Авдей, стараясь не дышать и уж тем более не топать ногами, скользнул по стене и замер у полуоткрытой двери гостиной так, чтобы оставаться незамеченным для тех, кто там сидит, и при этом услышать, о чем идет разговор.
– Вы правду говорите, что наша мама ведьма? А откуда вы это знаете?
– Дяденька, если бы наша мама была ведьмой, она бы делала пальцами вот так – щелк —и у нас была бы куча игрушек и живая лошадка, и Ромка Федин не насовал бы мне песку за шиворот...
– Дяденька, а ведьмы – злые?! Но ведь наша мама не злая...
– Милые дети, – заговорил полночный гость, и Авдей опять похолодел. – То, что я вам сказал, – истинная правда. Ваша мама – ведьма, но вы не должны ее бояться или стыдиться ее призвания. Ведь ваша мама умеет такое, что не способны сделать лучшие маги мира.
– Почему же она от нас это скрывала?! – Марья, как всегда, сурова и прагматична.

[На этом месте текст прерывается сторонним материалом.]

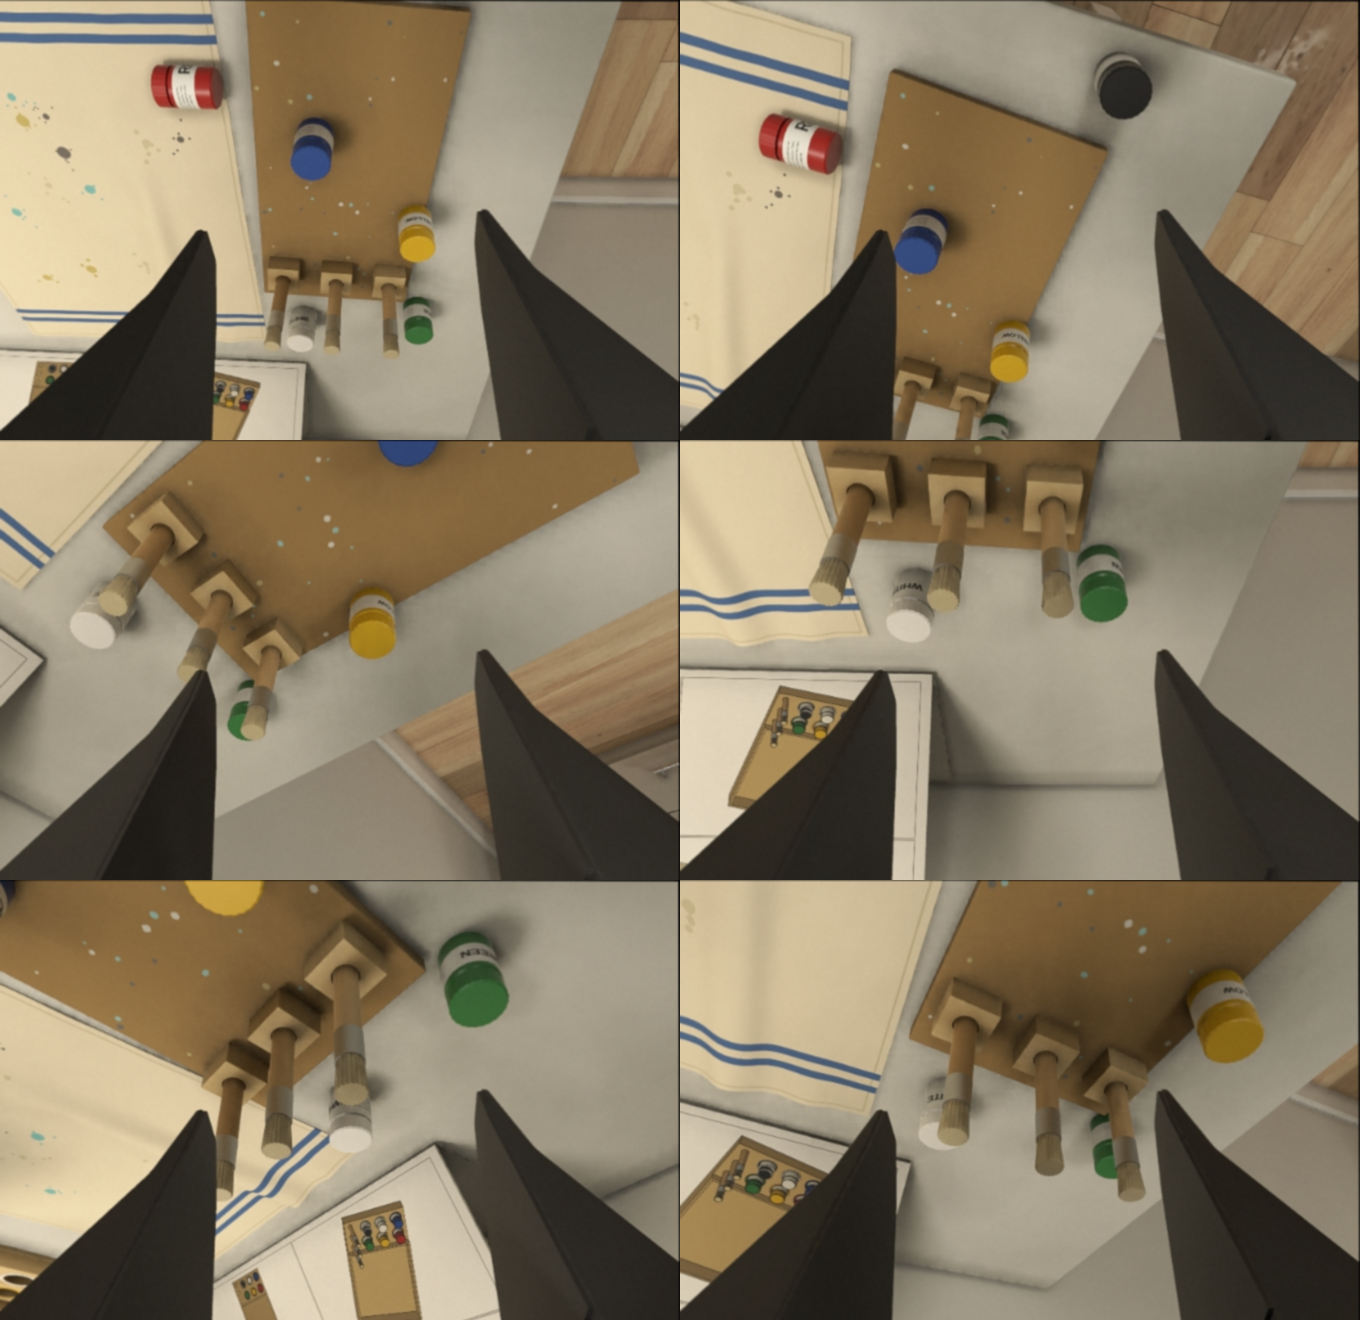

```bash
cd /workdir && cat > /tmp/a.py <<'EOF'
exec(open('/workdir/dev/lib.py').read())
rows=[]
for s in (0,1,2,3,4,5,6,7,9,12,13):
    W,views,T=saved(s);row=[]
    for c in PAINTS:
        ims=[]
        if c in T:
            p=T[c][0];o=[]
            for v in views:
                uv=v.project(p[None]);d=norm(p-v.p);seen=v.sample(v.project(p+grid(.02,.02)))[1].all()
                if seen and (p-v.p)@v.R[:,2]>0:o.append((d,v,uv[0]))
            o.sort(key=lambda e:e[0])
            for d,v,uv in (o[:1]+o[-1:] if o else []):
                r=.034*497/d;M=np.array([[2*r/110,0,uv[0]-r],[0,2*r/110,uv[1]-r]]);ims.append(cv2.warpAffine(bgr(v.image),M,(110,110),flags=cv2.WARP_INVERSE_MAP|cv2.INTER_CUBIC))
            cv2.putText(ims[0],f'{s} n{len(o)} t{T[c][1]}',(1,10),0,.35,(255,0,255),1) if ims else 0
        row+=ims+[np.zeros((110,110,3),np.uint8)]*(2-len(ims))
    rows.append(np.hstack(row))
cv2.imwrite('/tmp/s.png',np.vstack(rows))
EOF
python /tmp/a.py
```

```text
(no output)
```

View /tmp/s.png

– Потому, что среди ведьм принято сообщать такие сведения своим деткам лишь тогда, когда те достигнут совершеннолетия. Но в случае с вашей мамой обстоятельства изменились. Видите ли... Ваша мама сейчас...
– Пожалуйста, не говорите нам, что она гостит у подруги. В это мы уже не верим.
– Ваша мама допустила одну малюсенькую ошибку в заклинаниях и превратилась...
– В лягушку? – испуганный голос Дарьи.
– В «Мисс Вселенная»? – это Марья.
– Нет. В дракона.
– Ой!
– Класс!
Авдей стиснул зубы. Вся система секретности, возведенная вокруг Викиной профессии ради блага и психического спокойствия подрастающих дочерей, рушилась в одночасье усилиями некоего незнакомца, от одного звука голоса которого почему-то хотелось немедленно натереться чесноком и увешаться серебряными цепями.